1. A laminated polymer composite material comprising, a base structural member having at least one major surface and an overlay layer of polymer linked to at least a portion of said at least one major surface of the structural member, wherein the polymer is any polymer which can be thermally activated to obtain chemical and/or physical links with the structural member.

2. The laminated material of claim 1, wherein the structural member is of a material compatible or miscible with the material of the polymer layer.

3. The laminated material of claim 2, wherein the structural member is at least partially made of the same material as the polymer layer.

4. The laminated material of claim 3, wherein the polymer is a thermoplastic polymer.

5. The laminated material of claim 1, wherein a layer of polymer is fusion bonded to one major surface of the structural member.

6. The laminated material of claim 5, wherein an additional layer of polymer is fusion bonded to another major surface of the structural member, located on the opposite side of the structural member.

7. The laminated material of claim 1, wherein the structural member is a solid body.

8. The laminated material of claim 6, wherein the structural member has an internal hollow profile.

9. The laminated material of claim 8, wherein the thermoplastic polymer is reinforced with a filler or fibres.

10. The laminated material of claim 9, wherein the polymer is reinforced with wood fibres.

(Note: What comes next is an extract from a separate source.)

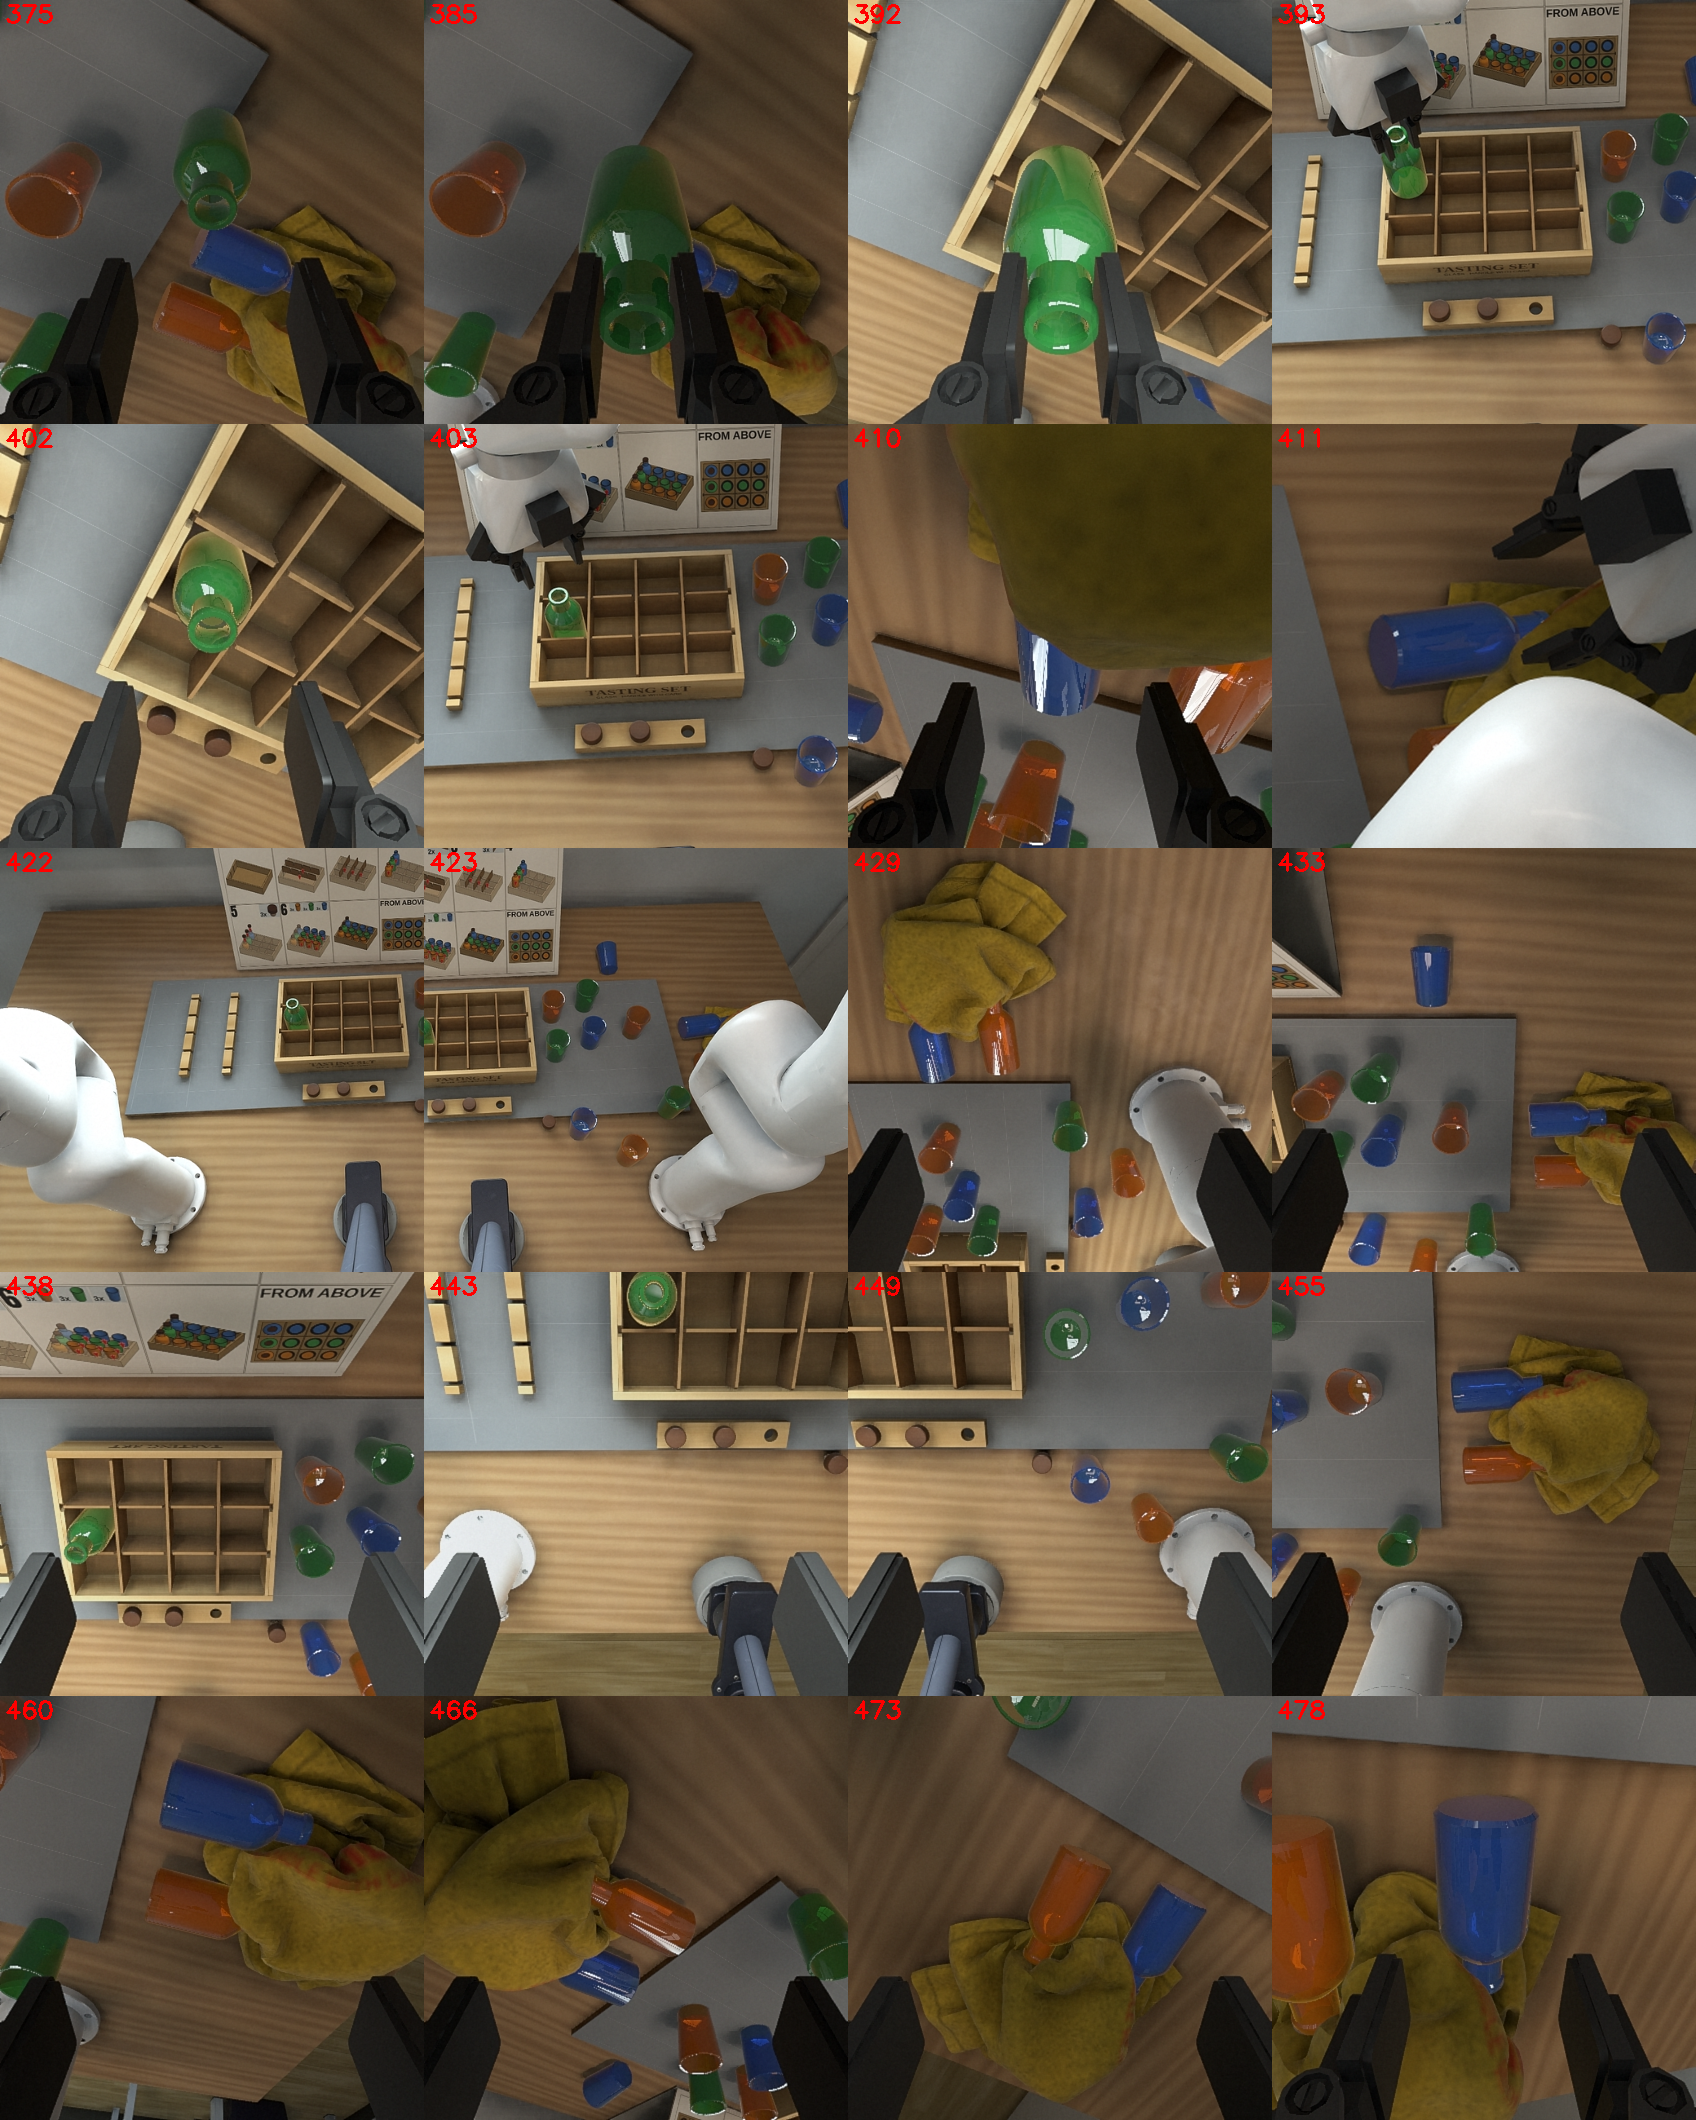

11. The laminated material of claim 10, wherein the structural member is made of a fibre-reinforced thermoplastic polymer.

12. The laminated material of claim 11, wherein the polymer overlay is in the form of a fibre-reinforced fabric.

13. The laminated material of claim 12, wherein the hollow structural profile of the structural member is in the form of a series of channels of a cross-sectional shape selected from the group consisting of square, triangular, circular and L-shaped.

14. The laminated material of claim 13, wherein the base structural member material is polypropylene reinforced with 30-60%/w of wood fibres, and wherein the polymer overlay layer material is fibre reinforced polypropylene fabric.

15. A process to produce a laminated polymer composite material as defined in claim 1, comprising the steps of:
(a) heating at least a portion of at least one major surface of a base structural member, (b) bringing at least one overlay layer of polymer material into contact with said at least one major surface of the structural member, and (c) applying pressure to link the base structural member to the polymer layer.

16. The process of claim 15, wherein the process is a continuous process and the structural member and the polymer layers are in the form of strips of materials.

17. The process of claim 15, wherein the process is a batch process and the structural member and the polymer layers are in the form of sheets of materials.

18. An apparatus to produce a laminated polymer composite material as defined in claim 1 comprising:
heating means for heating at least a portion of at least one major surface of a structural base member, means for bringing a layer of polymer into contact with said at least one major surface of the structural member, and press means for applying pressure to link the structural member to the layer of polymer material.

19. The apparatus of claim 18, wherein the press means comprises a combination of mechanical guides and rollers applying pressure by sandwiching the layer of polymer and the internal structural member.

20. The apparatus of claim 18, wherein the press means is a roll-forming, compression molding or thermoforming system.